There are many ways to track this. For now, under the assumption that a given weight lifting regimen is comprehensive and increases overall strength, I am going to track this stat by the maximum amount of weight I can lift a single time. The equation will have to be altered to accurately represent the deviation from 10 for the chosen lifting technique.

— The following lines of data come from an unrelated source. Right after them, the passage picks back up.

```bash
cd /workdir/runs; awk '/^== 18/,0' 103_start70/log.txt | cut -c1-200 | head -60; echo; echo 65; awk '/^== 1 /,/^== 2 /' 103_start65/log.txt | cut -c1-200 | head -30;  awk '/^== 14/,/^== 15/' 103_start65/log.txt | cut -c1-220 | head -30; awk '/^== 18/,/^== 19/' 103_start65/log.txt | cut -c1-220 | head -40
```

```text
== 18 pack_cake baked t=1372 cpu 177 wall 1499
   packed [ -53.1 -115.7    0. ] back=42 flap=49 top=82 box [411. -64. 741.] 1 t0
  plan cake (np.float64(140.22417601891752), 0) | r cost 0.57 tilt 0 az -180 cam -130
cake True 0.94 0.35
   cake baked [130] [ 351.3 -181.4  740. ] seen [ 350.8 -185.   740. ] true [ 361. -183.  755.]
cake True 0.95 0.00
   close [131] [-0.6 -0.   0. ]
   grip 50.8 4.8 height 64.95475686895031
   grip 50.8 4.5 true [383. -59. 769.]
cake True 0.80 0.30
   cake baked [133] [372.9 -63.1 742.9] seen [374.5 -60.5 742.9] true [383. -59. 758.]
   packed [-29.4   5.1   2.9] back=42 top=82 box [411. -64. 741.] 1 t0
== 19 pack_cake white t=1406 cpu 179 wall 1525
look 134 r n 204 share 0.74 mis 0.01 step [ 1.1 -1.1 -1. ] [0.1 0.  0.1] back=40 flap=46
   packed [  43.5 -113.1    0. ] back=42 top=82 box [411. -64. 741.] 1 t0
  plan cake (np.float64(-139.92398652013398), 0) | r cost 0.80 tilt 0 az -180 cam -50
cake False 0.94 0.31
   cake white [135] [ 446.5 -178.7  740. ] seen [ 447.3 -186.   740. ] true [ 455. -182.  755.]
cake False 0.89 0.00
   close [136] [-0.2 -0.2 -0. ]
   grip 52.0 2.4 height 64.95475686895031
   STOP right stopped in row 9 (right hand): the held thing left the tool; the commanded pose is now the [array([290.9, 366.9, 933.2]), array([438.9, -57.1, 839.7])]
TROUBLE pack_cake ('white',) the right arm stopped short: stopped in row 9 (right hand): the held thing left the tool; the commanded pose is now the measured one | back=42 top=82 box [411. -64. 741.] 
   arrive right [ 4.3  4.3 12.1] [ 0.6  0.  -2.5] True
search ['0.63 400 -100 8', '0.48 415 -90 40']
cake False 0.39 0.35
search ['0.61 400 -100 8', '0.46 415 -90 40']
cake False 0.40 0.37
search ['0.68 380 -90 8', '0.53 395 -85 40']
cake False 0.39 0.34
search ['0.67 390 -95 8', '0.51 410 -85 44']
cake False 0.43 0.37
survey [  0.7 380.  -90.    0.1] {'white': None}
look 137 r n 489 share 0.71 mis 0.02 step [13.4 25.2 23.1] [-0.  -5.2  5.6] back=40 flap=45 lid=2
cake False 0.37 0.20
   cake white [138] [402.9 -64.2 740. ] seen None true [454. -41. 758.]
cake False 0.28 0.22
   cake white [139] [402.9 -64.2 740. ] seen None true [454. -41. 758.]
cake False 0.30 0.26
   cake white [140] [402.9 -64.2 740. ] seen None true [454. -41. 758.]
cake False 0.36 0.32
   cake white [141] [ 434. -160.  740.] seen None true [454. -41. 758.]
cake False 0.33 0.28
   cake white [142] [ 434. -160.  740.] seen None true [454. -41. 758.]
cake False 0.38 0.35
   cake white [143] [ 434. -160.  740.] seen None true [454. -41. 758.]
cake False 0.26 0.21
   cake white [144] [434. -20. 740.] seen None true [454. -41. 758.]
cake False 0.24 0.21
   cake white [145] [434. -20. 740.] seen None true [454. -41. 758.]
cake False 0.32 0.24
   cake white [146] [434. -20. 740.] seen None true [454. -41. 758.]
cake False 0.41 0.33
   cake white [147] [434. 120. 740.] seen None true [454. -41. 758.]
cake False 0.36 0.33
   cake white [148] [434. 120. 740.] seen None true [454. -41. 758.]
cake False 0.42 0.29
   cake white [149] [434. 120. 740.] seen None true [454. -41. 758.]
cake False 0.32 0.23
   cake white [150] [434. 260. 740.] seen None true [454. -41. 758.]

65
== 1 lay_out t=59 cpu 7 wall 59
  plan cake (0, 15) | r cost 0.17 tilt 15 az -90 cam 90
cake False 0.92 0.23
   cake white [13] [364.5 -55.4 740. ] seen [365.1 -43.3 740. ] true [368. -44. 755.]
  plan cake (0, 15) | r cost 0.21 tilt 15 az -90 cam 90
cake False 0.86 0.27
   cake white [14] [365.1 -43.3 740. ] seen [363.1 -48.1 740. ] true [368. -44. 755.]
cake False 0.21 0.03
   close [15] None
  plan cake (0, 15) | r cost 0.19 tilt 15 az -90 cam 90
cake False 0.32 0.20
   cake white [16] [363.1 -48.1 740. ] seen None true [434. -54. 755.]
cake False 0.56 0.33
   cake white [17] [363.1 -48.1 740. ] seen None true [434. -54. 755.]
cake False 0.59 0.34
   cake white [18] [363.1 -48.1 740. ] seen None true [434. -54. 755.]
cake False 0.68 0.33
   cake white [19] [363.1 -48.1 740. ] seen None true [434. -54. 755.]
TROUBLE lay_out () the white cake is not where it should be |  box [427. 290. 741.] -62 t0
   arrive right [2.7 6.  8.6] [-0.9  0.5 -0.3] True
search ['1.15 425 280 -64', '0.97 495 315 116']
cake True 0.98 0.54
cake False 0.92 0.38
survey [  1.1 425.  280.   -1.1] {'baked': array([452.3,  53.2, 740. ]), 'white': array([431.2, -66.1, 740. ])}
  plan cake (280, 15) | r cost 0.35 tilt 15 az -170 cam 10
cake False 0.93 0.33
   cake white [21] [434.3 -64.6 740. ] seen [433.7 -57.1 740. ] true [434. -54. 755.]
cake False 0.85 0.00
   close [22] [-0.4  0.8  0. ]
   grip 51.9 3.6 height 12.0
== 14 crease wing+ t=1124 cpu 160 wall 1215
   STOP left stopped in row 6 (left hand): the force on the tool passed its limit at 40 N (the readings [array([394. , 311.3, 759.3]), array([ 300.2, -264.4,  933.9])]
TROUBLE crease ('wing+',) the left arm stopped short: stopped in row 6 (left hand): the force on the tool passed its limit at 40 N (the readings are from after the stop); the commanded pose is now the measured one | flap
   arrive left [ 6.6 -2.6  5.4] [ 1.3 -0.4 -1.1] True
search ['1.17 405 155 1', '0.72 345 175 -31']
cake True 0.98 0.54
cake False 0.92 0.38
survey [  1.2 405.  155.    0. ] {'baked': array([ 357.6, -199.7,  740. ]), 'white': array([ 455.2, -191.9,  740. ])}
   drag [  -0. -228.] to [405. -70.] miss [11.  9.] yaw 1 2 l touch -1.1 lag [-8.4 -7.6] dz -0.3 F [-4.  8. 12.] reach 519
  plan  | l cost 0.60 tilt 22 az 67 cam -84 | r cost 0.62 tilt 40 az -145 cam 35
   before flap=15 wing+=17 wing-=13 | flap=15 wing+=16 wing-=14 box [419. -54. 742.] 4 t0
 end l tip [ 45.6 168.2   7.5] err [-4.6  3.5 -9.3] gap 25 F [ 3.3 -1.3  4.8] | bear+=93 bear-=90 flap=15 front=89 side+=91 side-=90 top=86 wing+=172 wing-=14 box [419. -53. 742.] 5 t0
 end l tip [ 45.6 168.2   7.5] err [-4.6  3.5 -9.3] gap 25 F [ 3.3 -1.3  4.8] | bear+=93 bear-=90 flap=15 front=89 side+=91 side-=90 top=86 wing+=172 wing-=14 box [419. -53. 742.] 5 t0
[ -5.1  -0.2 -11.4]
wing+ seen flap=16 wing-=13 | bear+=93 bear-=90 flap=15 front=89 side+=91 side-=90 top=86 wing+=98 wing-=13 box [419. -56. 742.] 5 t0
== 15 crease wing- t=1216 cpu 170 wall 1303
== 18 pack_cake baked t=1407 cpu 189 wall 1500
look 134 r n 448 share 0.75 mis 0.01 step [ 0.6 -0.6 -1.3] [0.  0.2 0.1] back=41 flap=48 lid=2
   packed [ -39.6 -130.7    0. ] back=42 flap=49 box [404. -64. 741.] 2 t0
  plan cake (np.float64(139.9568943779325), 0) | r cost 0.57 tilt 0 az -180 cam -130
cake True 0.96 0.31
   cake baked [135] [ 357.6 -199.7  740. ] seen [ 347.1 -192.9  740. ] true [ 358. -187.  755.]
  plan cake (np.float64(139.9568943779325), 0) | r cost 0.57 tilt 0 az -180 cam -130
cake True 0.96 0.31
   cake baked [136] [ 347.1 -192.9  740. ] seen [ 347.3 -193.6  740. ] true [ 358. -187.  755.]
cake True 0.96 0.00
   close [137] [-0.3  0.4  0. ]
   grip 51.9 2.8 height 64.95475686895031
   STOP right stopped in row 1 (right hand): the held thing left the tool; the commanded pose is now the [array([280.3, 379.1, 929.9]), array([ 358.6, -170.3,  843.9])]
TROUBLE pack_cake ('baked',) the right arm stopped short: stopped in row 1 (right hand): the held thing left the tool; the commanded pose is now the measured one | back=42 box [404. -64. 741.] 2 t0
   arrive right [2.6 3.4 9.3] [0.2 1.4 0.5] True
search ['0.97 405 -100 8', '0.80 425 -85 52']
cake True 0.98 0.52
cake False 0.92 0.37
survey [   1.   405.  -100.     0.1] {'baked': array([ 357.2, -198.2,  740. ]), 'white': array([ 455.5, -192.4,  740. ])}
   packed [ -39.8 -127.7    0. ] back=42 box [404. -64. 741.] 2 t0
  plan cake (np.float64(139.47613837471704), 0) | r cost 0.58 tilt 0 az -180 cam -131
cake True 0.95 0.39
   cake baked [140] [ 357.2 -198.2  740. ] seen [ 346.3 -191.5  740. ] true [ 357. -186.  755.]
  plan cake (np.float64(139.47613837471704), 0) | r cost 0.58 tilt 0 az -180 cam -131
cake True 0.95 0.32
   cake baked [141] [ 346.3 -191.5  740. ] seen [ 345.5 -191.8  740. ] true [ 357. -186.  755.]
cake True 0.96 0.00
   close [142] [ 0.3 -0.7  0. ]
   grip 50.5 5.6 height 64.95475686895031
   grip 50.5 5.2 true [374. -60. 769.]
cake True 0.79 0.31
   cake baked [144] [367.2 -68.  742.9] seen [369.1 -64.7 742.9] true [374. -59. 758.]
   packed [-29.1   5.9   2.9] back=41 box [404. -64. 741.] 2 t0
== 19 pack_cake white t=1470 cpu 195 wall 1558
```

My chosen technique is Bench Press. The equation will assume that someone with a score of 10 can lift 100 pounds. For every 40 pounds over 100, my Strength attribute will increase by 1 point.
(Bench Max – 100) / 40 + 10
Probably the most efficient way to track this is by running, with either time or distance. However, I am currently too heavy to run without risking injury. Instead, I will be doing High Intensity Interval Training sessions on a commercial stationary bike used for spinning.
The workout is intense, and I can’t yet complete it. It lasts 20 minutes. I’m assuming that a score of 10 is for someone able to last 10 minutes. This exercise should yield a maximum measurable score of 13.
If Spinning Time < 10, then Endurance = Spinning Time.
If Spinning Time > 10, then Endurance = ( ( Spinning Time – 10 ) / 3 ) + 10
I took an IQ test when I was a child, and I scored favorably. As I understand it, however, age is a component of your score. I will have to take it again to have a better understanding of where I stand. If the average IQ is 100, then simply dividing my IQ by 10 should yield a reasonable Intelligence score to work with.
IQ Score / 10
Here’s the doozy. I’m compiling a list of all of my skills. I won’t include a skill if I don’t consider myself proficient. This is subjective, sure, but there’s no reason to lie. All skills in which I am proficient are worth only one point. All skills in which I am an expert are worth 1.5. The final Skill score will be the sum of the number of proficient skills and expert skills divided by 4.
(Number of Proficient Skills + (Number of Expert Skills * 1.5)) / 4
None of these measurements are perfect or unchanging. In the case of decimals or fractions, always round down. I would actually love to hear your input, especially on alternate ways to calculate Strength and Endurance. If you can make a good enough case for the way an exercise could be expressed through the attribute system, I will add it to my rulebook for others to use.
In any case, welcome to the blog. I look forward to hearing from all of you.